Der Einsatz von Instant Messaging Systemen im Unternehmen

Messaging Systeme sind derzeit im Vordringen, da sie in der Regel kleinere Sachverhalte schneller klären lassen als durch das Versenden einer E-Mail.

Messaging Systeme in IT-Richtlinien

Bei dem Regelungsbedarf hinsichtlich der IT-Richtlinien werden häufig Messaging Systeme nicht, oder wenigstens nicht ausreichend berücksichtigt. Die rechtliche Einordnung als Telekommunikationsdienst ähnlich der E-Mail soll jedenfalls für Diensteanbieter gesteuerte Messaging Systeme wie etwa WhatsApp oder Apples iMessage gelten. Weniger in der rechtlichen Einordnung, als in der Frage der Kontrolle und Überwachung komplex sind interne Unternehmensmessagingsysteme, wie etwa Microsofts Lync. Mitarbeiter können hierbei Sofortnachrichten austauschen, inkl. Dateien und sogar mit den Messaging Systemen bei Kunden oder Dienstleistern verknüpft werden.
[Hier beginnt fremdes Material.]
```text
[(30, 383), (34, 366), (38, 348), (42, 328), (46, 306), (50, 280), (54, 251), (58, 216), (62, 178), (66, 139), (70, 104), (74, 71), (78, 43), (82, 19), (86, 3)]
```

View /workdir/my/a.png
Möglichkeit einer Leistungs- und Verhaltenskontrolle

Häufig findet sich auch ein Statusnachweis des Arbeitnehmers als bspw. verfügbar, beschäftigt oder auch abwesend. Dies allein führt bereits zu der Möglichkeit einer Leistungs- und Verhaltenskontrolle. Bei dem Zugriff auf die Inhalte solcher Messaging Systeme ist fraglich, ob hierfür ein berechtigtes Interesse des Arbeitgebers vorliegt, sofern die „Chats“ keine archivierungspflichtigen Geschäftsbriefe betreffen. Dem entsprechend sind Kontrollen grundsätzlich auch nur bei einem konkreten Mißbrauchsverdacht zulässig. Die Protokollierung der Chats sollte zur Vermeidung eines Prozesses des „schleichenden E-Mail Ersatzes“ abgestellt werden, ebenso die Übertragung von Dateianhängen, da nur so der Gewährleistung der Archivierung gegeben sein wird ...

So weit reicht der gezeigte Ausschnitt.